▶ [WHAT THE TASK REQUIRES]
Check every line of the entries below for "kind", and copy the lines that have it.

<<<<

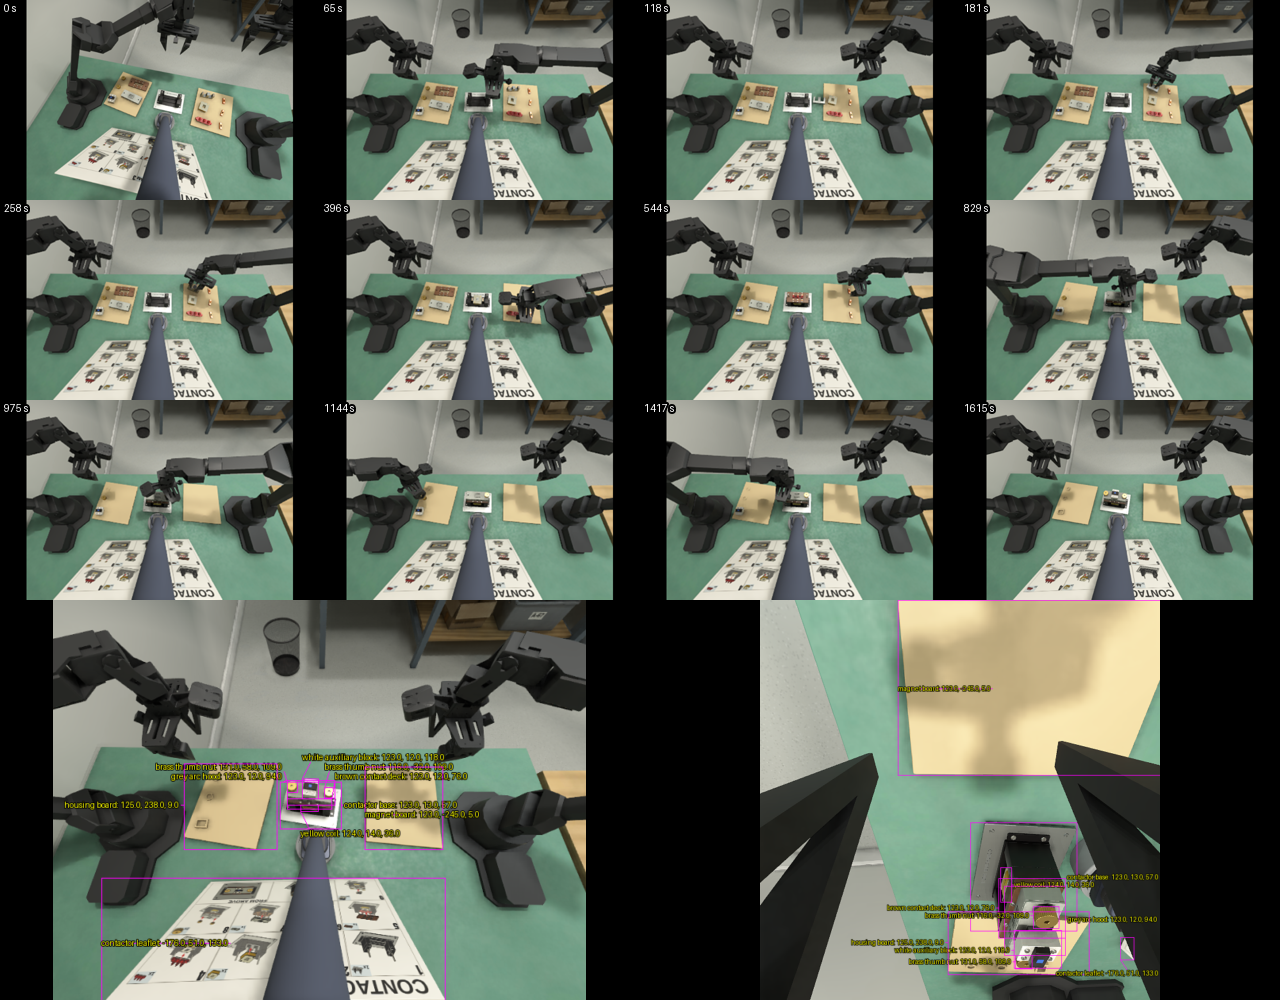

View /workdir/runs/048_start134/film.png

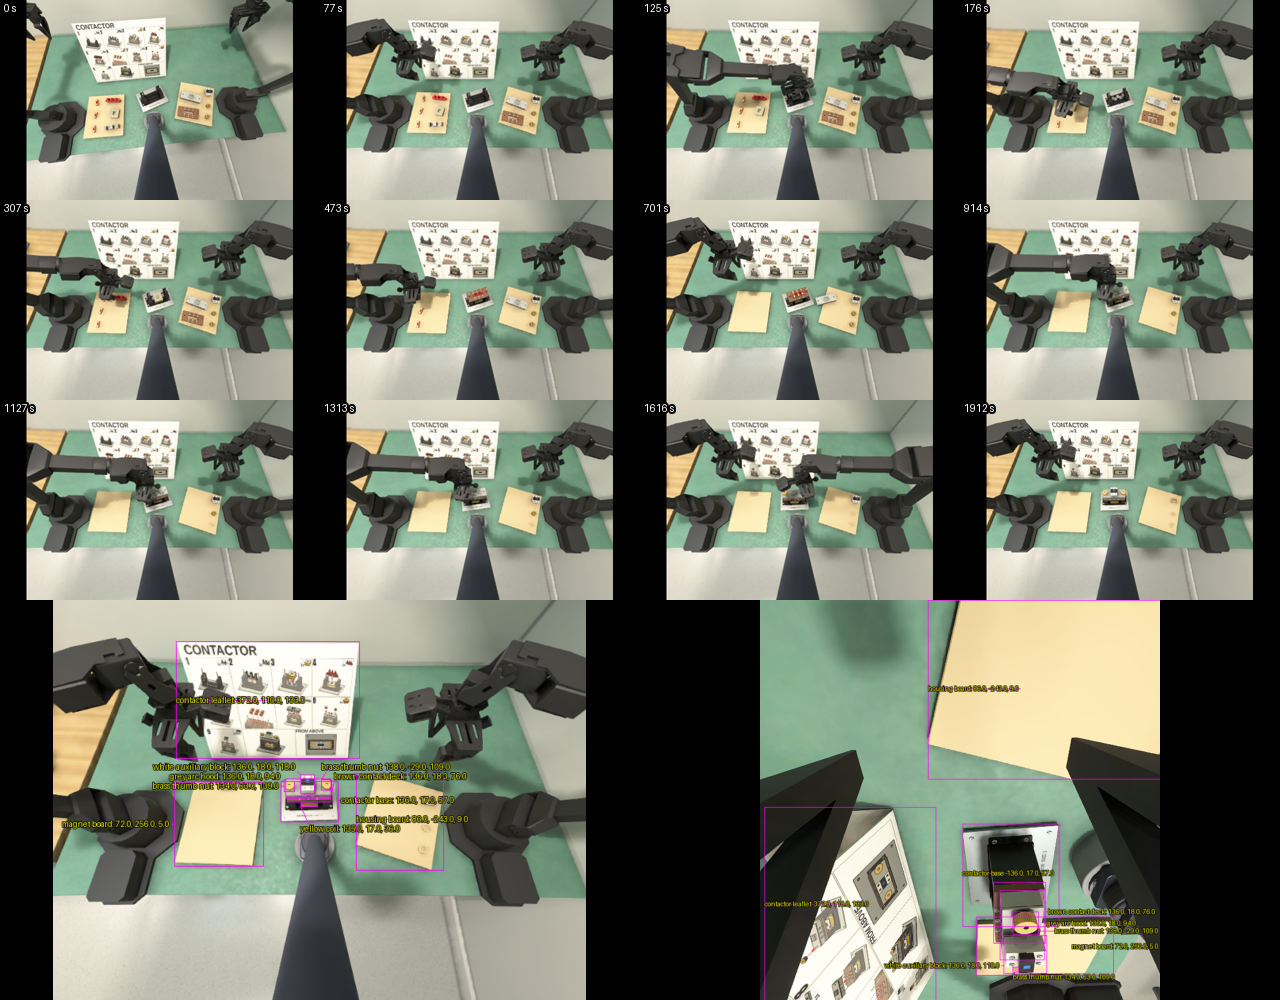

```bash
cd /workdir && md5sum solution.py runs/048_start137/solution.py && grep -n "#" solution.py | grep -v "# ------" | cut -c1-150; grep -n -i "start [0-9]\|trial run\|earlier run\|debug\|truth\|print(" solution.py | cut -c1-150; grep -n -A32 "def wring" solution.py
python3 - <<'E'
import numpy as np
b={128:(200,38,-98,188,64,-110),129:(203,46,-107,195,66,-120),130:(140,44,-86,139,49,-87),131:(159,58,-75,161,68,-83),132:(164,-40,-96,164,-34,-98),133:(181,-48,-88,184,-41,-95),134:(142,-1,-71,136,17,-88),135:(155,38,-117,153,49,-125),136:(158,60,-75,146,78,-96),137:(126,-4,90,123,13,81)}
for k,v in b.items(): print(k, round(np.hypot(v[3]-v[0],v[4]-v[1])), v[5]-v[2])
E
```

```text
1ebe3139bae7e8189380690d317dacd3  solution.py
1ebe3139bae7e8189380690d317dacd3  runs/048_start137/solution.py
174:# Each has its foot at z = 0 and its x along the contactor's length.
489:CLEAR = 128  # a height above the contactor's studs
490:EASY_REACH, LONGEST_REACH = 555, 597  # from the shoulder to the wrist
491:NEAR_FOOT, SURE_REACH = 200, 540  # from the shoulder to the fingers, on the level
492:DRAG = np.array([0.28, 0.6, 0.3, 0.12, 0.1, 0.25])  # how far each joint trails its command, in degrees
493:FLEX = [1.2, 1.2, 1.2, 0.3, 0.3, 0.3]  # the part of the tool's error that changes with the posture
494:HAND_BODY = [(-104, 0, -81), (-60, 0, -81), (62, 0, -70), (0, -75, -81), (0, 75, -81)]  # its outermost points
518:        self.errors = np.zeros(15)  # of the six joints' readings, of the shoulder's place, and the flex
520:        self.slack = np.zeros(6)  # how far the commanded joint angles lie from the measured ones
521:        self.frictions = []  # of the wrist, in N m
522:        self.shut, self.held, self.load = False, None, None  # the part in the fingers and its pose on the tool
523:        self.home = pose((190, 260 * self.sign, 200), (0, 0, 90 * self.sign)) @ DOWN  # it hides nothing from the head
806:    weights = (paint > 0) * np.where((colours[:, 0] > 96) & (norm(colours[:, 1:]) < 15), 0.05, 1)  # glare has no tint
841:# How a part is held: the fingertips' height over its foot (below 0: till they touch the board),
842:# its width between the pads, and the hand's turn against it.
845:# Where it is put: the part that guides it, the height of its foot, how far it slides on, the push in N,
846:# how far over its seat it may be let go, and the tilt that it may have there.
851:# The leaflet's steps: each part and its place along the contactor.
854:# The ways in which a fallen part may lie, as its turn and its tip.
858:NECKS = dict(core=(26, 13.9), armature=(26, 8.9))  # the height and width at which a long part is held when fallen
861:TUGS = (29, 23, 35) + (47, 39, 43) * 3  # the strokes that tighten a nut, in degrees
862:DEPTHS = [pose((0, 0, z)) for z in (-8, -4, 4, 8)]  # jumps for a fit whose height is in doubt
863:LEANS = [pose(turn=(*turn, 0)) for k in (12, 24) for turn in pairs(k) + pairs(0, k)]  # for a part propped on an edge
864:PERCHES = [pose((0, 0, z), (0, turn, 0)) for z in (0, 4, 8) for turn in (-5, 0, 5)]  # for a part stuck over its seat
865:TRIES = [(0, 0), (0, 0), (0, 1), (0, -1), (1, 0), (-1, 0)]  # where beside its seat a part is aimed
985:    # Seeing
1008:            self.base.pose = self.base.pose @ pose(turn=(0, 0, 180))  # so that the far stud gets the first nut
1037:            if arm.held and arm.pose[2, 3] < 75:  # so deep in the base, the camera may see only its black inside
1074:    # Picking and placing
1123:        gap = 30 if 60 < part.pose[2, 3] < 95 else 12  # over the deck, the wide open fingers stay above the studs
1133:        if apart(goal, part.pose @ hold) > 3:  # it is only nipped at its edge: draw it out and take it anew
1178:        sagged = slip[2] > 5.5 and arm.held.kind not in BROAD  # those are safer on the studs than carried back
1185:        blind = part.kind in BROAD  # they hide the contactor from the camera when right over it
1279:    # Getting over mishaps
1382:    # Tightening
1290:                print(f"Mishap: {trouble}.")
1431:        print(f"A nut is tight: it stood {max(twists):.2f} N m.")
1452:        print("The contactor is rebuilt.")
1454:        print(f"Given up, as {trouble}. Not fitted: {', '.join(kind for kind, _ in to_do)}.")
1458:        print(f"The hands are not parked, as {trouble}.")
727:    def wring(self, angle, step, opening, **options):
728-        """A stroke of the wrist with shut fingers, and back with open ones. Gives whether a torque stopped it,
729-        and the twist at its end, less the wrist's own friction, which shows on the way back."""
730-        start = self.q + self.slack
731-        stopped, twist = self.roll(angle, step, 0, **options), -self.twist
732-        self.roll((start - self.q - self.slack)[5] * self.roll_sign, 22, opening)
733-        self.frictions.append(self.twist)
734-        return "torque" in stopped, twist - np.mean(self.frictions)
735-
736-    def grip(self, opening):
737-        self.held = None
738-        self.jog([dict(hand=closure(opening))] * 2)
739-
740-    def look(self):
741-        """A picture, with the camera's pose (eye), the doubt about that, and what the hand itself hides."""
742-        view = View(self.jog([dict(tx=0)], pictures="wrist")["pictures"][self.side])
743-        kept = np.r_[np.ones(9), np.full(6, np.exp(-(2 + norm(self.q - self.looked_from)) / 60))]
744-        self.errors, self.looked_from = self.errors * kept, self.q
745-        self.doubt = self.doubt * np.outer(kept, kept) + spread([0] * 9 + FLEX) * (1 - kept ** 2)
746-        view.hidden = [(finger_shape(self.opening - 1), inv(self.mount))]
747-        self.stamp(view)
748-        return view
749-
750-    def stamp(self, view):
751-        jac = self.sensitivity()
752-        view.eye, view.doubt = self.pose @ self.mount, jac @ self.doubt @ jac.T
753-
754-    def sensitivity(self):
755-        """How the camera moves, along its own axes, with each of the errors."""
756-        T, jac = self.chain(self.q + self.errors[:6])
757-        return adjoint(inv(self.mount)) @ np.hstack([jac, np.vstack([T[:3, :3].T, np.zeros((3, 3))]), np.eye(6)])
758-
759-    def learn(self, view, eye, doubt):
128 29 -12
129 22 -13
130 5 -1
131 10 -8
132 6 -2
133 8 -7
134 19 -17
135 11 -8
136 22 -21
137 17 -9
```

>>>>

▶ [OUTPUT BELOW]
1178:        sagged = slip[2] > 5.5 and arm.held.kind not in BROAD  # those are safer on the studs than carried back
1185:        blind = part.kind in BROAD  # they hide the contactor from the camera when right over it
1454:        print(f"Given up, as {trouble}. Not fitted: {', '.join(kind for kind, _ in to_do)}.")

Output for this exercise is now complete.